In A-Frame, each entity's CANNON.Body
instance is exposed on the el.body
property. To apply a quick push to an object, you might do the following:
<a-scene>
<a-entity id="nyan" dynamic-body="shape: hull" obj-model="obj: url(nyan-cat.obj)"></a-entity>
<a-plane static-body></a-plane>
</a-scene>
var el = sceneEl.querySelector('#nyan');
el.body.applyImpulse(
/* impulse */ new CANNON.Vec3(0, 1, -1),
/* world position */ new CANNON.Vec3().copy(el.getAttribute('position'))
);
event | description |
---|---|
body-loaded |
Fired when physics body (el.body ) has been created, and has a shape configured. Also fired if the body's shape is modified later. |
collide |
Fired when two objects collide. Touching objects may fire collide events frequently. Unavailable with driver: worker . |
NOTE: Collision events are currently only supported with the local driver, and will not be fired with
physics="driver: worker"
enabled.
CANNON.js generates events when a collision is detected, which are propagated onto the associated A-Frame entity. Example:
var playerEl = document.querySelector('[camera]');
playerEl.addEventListener('collide', function (e) {
console.log('Player has collided with body #' + e.detail.body.id);
e.detail.target.el; // Original entity (playerEl).

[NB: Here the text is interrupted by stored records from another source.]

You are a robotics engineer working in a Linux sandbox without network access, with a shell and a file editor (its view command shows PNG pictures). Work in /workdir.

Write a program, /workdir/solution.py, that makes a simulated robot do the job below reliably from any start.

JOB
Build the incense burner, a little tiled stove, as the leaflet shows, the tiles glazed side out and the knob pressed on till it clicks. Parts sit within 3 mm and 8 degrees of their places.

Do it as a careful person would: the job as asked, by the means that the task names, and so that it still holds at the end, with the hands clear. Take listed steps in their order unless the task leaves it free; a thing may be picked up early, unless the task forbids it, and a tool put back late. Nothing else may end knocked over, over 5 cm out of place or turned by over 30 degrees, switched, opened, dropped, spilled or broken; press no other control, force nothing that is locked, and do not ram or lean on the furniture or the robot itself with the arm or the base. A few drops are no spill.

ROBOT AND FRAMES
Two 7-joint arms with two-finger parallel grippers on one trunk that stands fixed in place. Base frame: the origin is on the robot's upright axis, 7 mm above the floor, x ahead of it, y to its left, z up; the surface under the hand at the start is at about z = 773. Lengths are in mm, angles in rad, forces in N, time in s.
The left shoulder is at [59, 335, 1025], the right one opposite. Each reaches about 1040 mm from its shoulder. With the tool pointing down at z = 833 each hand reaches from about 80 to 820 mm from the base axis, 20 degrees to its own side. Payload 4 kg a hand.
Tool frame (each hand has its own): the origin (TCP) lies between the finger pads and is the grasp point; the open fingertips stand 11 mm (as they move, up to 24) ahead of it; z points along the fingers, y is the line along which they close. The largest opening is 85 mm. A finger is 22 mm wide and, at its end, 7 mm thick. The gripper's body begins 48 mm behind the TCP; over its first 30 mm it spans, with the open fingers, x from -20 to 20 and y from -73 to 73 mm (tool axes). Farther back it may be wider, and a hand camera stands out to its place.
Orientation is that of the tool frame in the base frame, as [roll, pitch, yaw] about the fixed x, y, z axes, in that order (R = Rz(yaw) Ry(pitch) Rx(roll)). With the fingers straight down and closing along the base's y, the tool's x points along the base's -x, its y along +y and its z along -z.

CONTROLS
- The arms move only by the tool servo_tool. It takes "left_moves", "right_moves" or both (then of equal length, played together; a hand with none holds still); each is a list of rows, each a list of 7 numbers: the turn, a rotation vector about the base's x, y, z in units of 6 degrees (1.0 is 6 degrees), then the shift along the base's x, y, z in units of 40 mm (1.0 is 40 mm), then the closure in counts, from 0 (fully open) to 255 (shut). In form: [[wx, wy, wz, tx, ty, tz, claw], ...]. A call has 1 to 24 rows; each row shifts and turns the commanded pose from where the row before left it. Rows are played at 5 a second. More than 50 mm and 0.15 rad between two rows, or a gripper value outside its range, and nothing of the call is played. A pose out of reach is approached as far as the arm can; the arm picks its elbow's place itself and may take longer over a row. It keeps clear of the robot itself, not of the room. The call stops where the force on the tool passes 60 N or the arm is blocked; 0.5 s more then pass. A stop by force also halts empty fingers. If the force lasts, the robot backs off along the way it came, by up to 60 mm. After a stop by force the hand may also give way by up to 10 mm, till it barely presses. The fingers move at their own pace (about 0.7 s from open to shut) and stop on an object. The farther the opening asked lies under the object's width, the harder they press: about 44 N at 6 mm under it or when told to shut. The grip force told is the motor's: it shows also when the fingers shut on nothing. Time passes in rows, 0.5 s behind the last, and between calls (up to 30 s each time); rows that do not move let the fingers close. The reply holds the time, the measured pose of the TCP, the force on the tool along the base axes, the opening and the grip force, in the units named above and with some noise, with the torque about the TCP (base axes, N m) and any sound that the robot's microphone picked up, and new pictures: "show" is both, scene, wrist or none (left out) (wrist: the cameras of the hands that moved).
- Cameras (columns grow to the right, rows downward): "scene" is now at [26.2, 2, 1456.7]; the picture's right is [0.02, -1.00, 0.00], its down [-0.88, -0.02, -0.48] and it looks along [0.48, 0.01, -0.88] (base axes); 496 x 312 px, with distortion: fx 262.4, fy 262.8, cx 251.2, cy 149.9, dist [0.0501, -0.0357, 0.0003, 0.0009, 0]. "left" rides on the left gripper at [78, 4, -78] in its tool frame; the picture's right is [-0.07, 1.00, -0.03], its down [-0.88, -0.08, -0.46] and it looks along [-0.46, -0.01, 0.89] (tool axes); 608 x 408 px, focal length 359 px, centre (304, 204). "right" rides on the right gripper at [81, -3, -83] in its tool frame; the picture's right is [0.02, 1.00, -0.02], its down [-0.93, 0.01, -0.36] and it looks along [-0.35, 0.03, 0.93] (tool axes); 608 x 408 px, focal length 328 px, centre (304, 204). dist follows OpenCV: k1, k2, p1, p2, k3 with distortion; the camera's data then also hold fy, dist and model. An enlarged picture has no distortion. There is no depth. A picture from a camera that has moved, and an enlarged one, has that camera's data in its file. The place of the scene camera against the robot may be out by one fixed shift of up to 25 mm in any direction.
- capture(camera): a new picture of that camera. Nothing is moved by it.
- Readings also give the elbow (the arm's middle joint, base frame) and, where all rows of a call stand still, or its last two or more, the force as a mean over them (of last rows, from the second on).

e.detail.body.el; // Other entity, which playerEl touched.
e.detail.contact; // Stats about the collision (CANNON.ContactEquation).
e.detail.contact.ni; // Normal (direction) of the collision (CANNON.Vec3).
});
Note that CANNON.js cannot perfectly detect collisions with very fast-moving bodies. Doing so requires Continuous Collision Detection, which can be both slow and difficult to implement. If this is an issue for your scene, consider (1) slowing objects down, (2) detecting collisions manually (collisions with the floor are easy – position.y - height / 2 <= 0
), or (3) attempting a PR to CANNON.js. See: Collision with fast bodies.
Contact materials define what happens when two objects meet, including physical properties such as friction and restitution (bounciness). The default, scene-wide contact materials may be configured on the scene element:
<a-scene physics="friction: 0.1; restitution: 0.5">
<!-- ... -->
</a-scene>
NOTE: It is possible to run physics on a Web Worker using the
physics="driver: worker"
option. Using a worker is helpful for maintaining a smooth framerate, because physics simulation does not block the main thread. However, scenes needing highly-responsive interaction (for example, tossing and catching objects) may prefer to run physics locally, where feedback from the physics system will be immediate.However, current status of the worker version of Cannon driver seems to be poor. A number of functions that work with Cannon.js in local mode do not seem to work in driver mode. See examples for an overview of the current status.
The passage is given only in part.